Ilyari exhaled slowly, she was satisfied with the topics. They would be easy as she and Tazien had memorized these subjects years ago.
Focus. Prove them wrong. Crush them by their own rules.
Ilyari bent over her slate, fingers flying.
The questions were brutal — layered theoretical scenarios designed to catch even the best-trained minds.
Mana ratios in unstable leyfields. Rapid glyph sequencing under combat conditions. Rune-weaving under field duress.
But she saw the Primordial Glyphs beneath the text.
She didn’t need to guess the right answers.
She could feel them.
Line by line, she dismantled the problems, rebuilt them faster and cleaner than the test designers had ever intended.
Halfway through, she caught the flicker of movement behind her.
Tazien — leaning back in his chair, stylus spinning lazily between his fingers.
He had already finished his first section.
Show-off.
Ilyari resisted the urge to glare at him.
Instead, she pressed harder, answering the sections in rapid sequence, her mind a sharpened blade.
From the elevated seating, the nobles began to murmur again.
"Impossible," someone hissed.
"They're peasant-born," sneered another. "They should be struggling with basic glyph conjugation, not—"
"Watch their fingers. The girl’s barely blinking."
"—And the boy! Already turning in his first scroll, this has to be a joke, do you think that he can read or maybe he is just pretending to write—"
Eyes narrowed across the gallery. Some scribbled notes furiously. Others whispered to the record-keepers in outrage, Lord Darnell and Master Venth watched from the gallery, waiting to swoop in once it was determined that they had failed.
This wasn’t just a curiosity anymore. It was a threat.
The examination proctors whispered among themselves as well, uncomfortable.
Still, they did not interrupt.
The Emperor’s decree had been clear: Observe. Do not interfere.
Tazien finished first.
He stood from his seat, dropped his rune-slate into the submission box with a thud that echoed far louder than necessary, and flopped back into his chair with a smirk.
Ilyari finished five minutes later.
Neat.

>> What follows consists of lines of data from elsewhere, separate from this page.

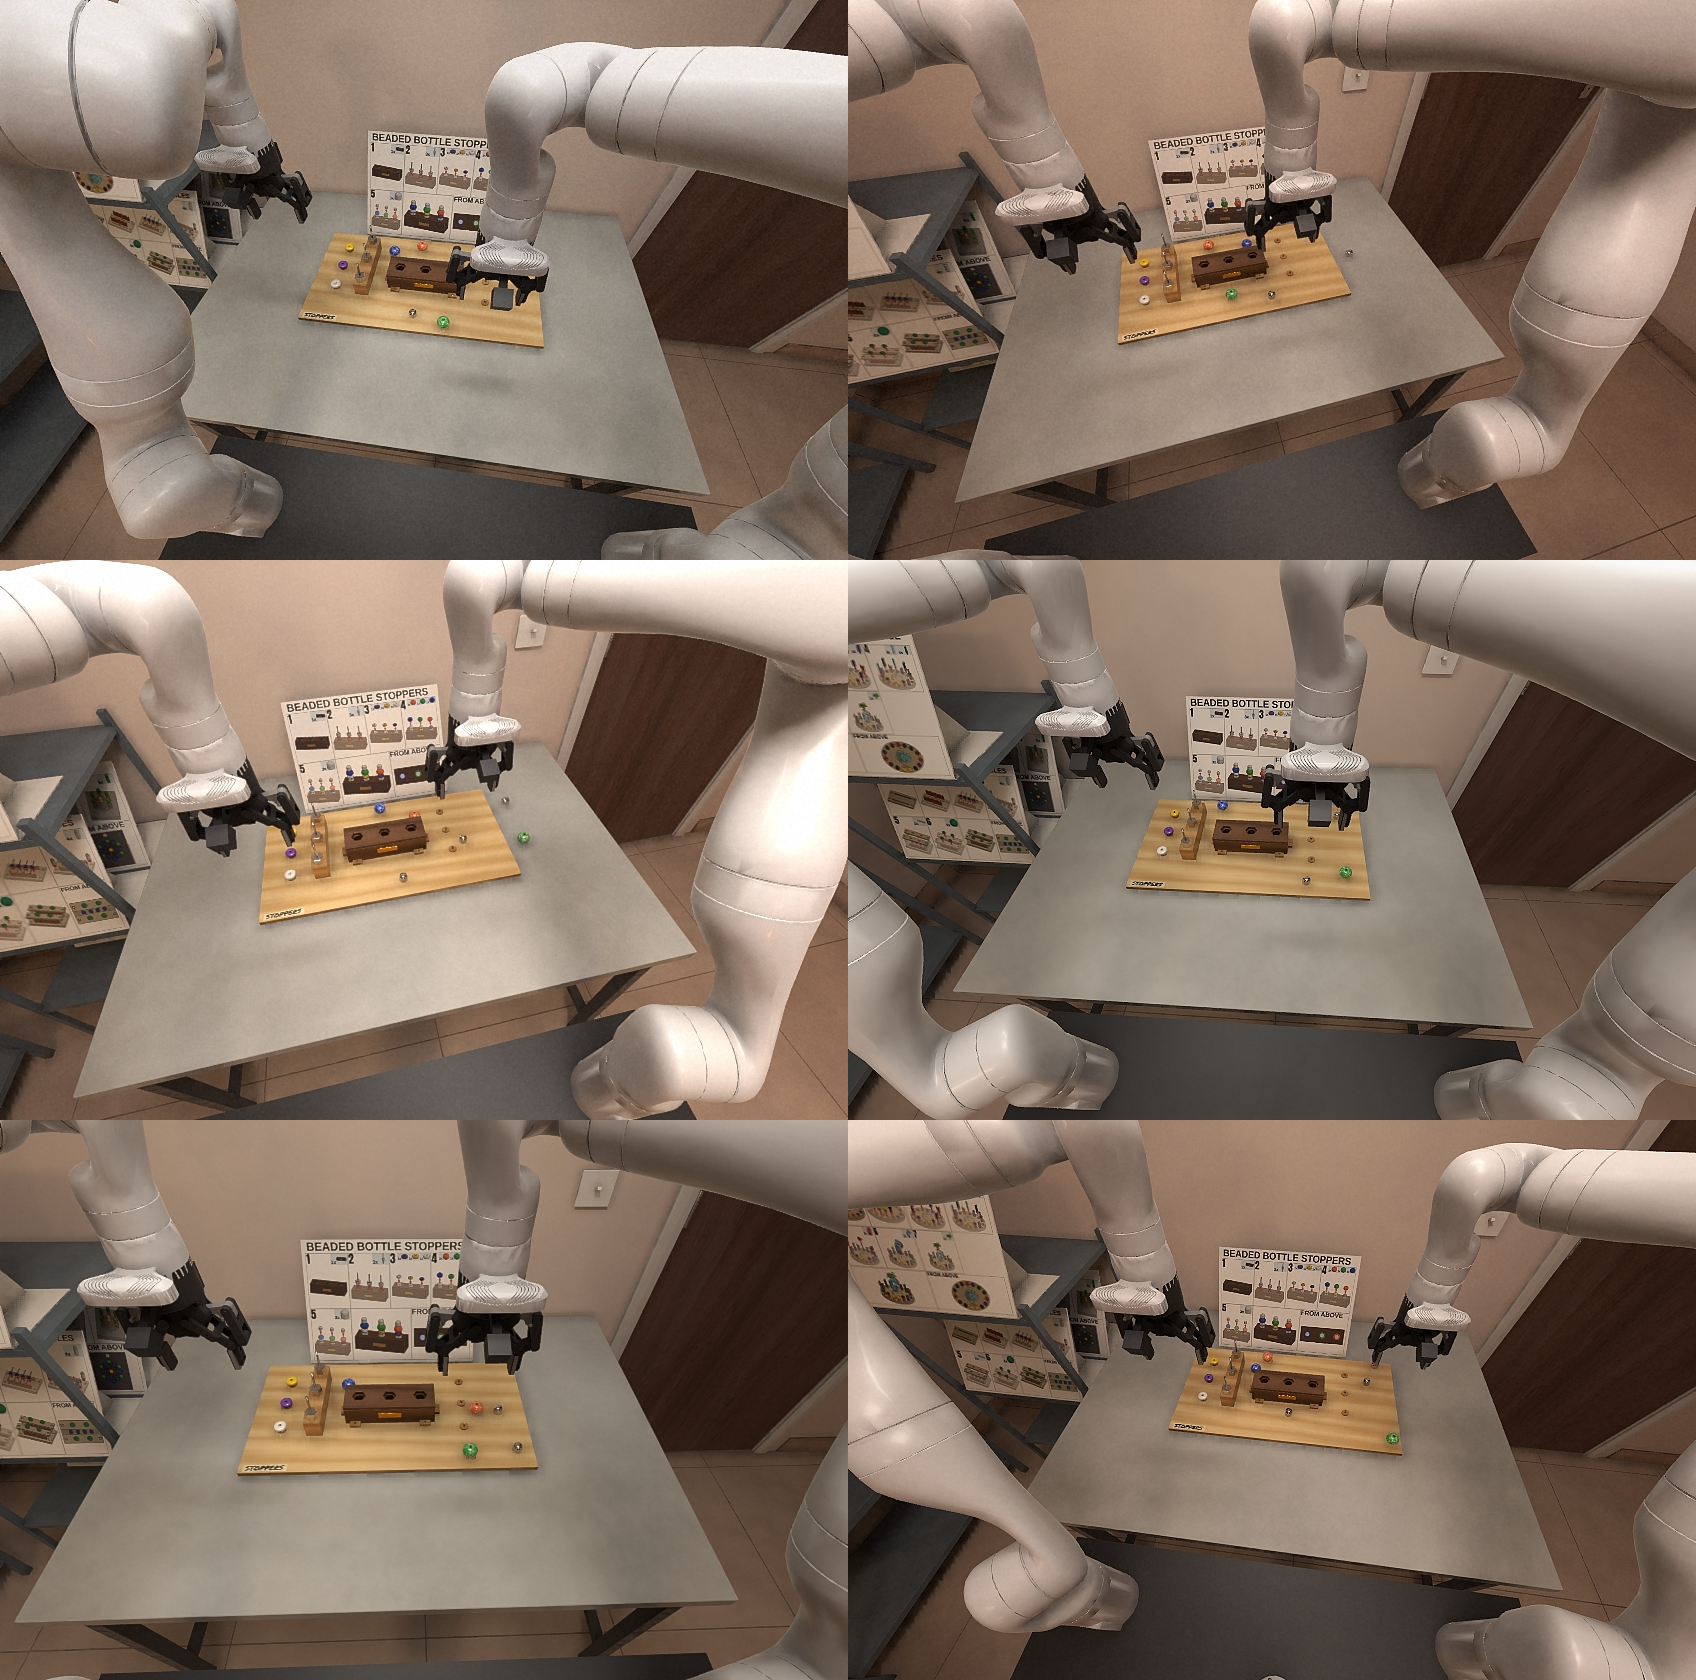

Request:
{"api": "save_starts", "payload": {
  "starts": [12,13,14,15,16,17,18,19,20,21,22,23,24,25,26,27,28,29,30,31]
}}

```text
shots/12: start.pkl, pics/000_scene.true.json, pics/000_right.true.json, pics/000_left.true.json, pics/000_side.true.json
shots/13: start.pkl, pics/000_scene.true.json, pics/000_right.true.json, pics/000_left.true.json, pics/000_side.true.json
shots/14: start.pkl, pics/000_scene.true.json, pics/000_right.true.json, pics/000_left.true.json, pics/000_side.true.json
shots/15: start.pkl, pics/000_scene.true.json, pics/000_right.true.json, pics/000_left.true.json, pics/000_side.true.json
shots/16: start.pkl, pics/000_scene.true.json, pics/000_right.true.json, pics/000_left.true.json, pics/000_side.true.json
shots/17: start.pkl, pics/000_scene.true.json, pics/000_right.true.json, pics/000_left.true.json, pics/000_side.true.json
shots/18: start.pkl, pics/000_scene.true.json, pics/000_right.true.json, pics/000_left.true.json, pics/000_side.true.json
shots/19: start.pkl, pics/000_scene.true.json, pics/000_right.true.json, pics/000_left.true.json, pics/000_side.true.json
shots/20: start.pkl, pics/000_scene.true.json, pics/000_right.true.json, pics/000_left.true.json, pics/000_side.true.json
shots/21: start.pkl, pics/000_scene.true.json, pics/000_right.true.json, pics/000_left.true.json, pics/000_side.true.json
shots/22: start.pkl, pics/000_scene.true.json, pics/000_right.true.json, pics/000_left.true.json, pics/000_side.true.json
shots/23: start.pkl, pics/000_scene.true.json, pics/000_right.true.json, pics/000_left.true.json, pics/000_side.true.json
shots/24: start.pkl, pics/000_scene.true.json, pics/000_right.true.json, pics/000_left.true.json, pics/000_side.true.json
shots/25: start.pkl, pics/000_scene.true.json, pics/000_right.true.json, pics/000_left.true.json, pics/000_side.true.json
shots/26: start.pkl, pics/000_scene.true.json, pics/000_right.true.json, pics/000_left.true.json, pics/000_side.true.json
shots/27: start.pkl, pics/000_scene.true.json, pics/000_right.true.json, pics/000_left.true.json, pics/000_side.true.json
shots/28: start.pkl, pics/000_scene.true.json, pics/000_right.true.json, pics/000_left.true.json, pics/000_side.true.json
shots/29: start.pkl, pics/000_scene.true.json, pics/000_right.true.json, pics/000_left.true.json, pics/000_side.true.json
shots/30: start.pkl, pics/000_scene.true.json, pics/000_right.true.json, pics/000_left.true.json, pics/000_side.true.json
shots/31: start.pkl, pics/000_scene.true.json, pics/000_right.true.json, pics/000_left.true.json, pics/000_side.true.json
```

Efficient. Perfect.
She checked every answer once.
Twice.
Then stood, hands steady, peeked into the box and smirked and submitted her slate.
She didn’t look up at the nobles.
Not yet.
But she could feel their eyes drilling into her.
Their disgust. Their confusion.
And most delicious of all — their fear.
As they were escorted out of the hall for the test grading, Tazien sidled up beside her, grinning like a fox.
"I think I broke their brains," he whispered.
"You think?" she said dryly.
"I finished first," he said proudly.
"You missed one," she replied smoothly.
Tazien’s grin faltered. "I did not."
"You did. You answered the theory behind Leypoint Corruption instead of its practical application."
He stared at her.
"But my answer was technically right!"
She raised an eyebrow. "But it wasn’t what they asked."
Tazien groaned, slouching against the pillar as they waited in the side corridor.
"I hate trick questions," he muttered.
"You'll survive."
"I demand a recount."
"You'll survive as normal, in second place, to the smartest sibling."
He snorted, but fell silent as the heavy doors creaked open again. And they filed into the hall standing in rows, Ilyari and Tazien several steps to the side away from the nobles.
A robed official stepped forward, holding a glowing rune-slate aloft.
The hall fell into expectant silence.
"The scores for the candidates shall be read. If you have failed you are excused. Those with passing scores of 85% or higher will stay."